To quote Muriel Hemingway at the end of Manhattan, when she tells Woody Allen that she's going to study in England for a year - "Sometimes, you just have to have a little faith in people."

3 Comments:

Blogger Sonny Drysdale said...

Thanks for the support, H.P.

But no, sadly I don't think I ever met anyone quite like your friend Tarzan.

The closest would be a bootlegger named Helen that worked out of a house on Hamilton Road and the train tracks near Rectory.

I don't know if she carried a gun. But she cleaned the chaw tobacco from between her teeth with a switch-blade.

Hey, you're right! I can do it! What's the name of Mike Patterson's publisher?

9:08 AM  
Blogger Sonny Drysdale said...

Thanks H.P - yep, I've always been a good speler.

And pretty good with punctuation,

And a good typer.

Hey - don't forget to come upstairst to the video dance party tonight. (See the above post for details.)
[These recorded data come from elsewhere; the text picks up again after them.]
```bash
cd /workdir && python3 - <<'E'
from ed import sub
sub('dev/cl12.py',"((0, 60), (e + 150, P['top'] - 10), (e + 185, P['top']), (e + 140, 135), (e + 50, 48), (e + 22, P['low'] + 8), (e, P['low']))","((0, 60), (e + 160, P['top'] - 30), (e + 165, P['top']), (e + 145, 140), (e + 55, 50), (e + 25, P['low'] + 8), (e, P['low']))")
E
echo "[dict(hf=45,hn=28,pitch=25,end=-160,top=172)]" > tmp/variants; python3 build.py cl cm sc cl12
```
I'm hosting this party over the internet so I don't have to worry about 150 uninvited of my peers showing up and trashing my parents' house.

9:05 AM  
Blogger Harvey said...

Fantastic post -- you actually put on your blog this kind of niggling feeling I've had, hmmm, as to how Lynn Johnson has been playing into every wannabe author's fantasy. I love how Michael just got his second book out. "Hey, Mr Patterson, it's great! Here's a $25,000 advance. Sorry your house burned down."

My own feeling is that Johnson has turned Michael into her own literary avatar -- a successful 'novelist' who, unlike the less noble cartoonist, makes a name for himself in the 'high arts'. I predict that the final week's strip will see Mike winning the Giller or something like that.